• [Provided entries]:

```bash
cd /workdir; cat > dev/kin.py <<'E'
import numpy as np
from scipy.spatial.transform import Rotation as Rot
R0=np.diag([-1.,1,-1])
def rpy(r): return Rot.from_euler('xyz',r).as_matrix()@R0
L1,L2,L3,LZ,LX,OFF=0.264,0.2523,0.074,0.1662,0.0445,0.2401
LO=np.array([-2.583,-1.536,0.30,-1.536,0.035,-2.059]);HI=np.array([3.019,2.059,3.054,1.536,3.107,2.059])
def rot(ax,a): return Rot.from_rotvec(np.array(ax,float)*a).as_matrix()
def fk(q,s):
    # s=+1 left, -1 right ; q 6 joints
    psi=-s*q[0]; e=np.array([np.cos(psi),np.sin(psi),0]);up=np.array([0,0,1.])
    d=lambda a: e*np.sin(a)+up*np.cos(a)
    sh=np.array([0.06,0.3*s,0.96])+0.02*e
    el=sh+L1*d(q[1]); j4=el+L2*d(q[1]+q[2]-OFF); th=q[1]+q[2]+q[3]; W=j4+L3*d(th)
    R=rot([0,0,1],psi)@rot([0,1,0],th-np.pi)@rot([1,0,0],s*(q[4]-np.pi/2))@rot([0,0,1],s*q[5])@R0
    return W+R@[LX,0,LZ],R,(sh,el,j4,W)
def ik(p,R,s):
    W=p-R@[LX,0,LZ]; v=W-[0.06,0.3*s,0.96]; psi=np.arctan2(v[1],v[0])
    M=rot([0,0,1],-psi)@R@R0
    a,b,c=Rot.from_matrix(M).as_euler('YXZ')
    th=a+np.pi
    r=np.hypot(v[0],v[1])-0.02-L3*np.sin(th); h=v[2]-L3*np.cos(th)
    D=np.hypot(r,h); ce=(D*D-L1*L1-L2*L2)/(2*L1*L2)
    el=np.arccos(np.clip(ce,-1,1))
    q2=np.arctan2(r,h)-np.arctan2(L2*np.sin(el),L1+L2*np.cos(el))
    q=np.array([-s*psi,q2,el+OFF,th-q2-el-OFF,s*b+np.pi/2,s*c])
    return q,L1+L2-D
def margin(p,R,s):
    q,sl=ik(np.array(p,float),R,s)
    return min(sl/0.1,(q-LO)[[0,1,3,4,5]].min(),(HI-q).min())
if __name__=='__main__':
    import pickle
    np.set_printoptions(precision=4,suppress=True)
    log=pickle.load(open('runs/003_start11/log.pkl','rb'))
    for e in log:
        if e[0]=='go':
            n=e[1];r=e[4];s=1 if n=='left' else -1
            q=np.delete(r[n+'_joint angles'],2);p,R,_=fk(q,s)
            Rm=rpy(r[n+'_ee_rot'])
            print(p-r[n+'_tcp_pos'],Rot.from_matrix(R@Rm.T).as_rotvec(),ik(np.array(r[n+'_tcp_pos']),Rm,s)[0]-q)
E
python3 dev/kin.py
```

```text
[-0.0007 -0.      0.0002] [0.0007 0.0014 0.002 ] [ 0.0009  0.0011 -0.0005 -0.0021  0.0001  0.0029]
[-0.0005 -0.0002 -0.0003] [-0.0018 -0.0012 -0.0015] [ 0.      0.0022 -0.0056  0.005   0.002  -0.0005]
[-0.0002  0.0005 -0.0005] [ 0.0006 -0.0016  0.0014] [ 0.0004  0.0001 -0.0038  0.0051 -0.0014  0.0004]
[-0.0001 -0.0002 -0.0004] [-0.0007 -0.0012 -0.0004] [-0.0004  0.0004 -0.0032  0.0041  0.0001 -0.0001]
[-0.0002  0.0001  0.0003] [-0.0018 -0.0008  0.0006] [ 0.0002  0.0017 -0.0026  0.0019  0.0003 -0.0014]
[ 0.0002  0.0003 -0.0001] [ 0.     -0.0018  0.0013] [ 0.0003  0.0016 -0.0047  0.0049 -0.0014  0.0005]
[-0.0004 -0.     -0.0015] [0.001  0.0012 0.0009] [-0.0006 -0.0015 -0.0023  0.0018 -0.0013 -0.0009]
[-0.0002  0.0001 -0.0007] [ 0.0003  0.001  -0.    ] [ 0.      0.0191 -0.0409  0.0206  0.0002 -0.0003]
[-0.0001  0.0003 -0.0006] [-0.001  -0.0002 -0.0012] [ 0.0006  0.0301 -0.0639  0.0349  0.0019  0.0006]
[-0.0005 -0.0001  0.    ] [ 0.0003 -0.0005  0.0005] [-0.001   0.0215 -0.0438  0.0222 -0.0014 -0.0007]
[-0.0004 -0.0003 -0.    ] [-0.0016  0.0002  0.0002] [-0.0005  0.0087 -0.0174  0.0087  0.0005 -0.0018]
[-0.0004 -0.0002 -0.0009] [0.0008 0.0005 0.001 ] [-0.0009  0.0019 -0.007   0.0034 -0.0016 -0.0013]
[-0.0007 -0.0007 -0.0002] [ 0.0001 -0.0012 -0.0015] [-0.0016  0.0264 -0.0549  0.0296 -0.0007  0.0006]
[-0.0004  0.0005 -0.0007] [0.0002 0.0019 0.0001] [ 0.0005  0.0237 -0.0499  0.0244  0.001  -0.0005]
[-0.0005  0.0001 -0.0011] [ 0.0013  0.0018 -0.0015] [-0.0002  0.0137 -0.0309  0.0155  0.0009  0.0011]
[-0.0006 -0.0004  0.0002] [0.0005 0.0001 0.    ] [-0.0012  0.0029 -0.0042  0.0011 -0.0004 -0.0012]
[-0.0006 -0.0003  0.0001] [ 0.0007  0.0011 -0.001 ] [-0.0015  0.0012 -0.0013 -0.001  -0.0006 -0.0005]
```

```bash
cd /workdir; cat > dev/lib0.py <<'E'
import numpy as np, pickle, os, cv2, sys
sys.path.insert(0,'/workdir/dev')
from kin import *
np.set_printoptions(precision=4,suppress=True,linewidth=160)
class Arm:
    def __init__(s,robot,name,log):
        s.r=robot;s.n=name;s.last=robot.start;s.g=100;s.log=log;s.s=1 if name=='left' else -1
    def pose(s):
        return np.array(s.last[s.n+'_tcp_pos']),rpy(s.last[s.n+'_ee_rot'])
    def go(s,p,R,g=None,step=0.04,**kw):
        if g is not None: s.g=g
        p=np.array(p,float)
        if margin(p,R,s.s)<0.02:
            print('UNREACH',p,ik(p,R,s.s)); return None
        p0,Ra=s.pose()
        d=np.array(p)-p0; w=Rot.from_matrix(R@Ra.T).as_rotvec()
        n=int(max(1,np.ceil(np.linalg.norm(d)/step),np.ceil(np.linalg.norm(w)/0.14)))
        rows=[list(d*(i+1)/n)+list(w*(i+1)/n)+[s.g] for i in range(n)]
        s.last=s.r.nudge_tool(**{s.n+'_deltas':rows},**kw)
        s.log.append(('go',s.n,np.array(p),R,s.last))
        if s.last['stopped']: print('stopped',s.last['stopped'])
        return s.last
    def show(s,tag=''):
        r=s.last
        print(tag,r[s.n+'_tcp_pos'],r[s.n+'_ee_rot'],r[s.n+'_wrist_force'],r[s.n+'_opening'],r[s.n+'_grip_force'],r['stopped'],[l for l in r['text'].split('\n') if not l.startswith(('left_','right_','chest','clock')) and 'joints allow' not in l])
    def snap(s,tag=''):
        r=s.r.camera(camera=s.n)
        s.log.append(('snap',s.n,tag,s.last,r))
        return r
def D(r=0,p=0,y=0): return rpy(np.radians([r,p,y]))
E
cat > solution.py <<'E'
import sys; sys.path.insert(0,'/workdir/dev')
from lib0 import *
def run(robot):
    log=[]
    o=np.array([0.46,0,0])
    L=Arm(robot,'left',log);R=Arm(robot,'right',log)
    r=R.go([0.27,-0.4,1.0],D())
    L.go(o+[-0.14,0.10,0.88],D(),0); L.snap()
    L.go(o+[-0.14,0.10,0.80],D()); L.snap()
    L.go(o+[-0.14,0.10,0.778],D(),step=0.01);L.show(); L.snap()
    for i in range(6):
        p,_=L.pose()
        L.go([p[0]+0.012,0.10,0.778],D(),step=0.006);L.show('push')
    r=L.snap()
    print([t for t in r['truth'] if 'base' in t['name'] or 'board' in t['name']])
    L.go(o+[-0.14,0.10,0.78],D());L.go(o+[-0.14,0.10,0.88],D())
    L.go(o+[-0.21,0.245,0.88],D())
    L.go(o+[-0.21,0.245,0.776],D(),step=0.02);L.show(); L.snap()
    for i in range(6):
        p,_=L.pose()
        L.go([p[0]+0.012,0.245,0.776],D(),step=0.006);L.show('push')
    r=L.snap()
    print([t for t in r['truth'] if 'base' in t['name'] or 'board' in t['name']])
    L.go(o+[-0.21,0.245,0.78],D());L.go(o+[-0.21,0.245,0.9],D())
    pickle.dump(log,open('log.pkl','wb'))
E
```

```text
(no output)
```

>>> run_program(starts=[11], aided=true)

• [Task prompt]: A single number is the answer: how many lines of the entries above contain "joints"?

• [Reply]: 2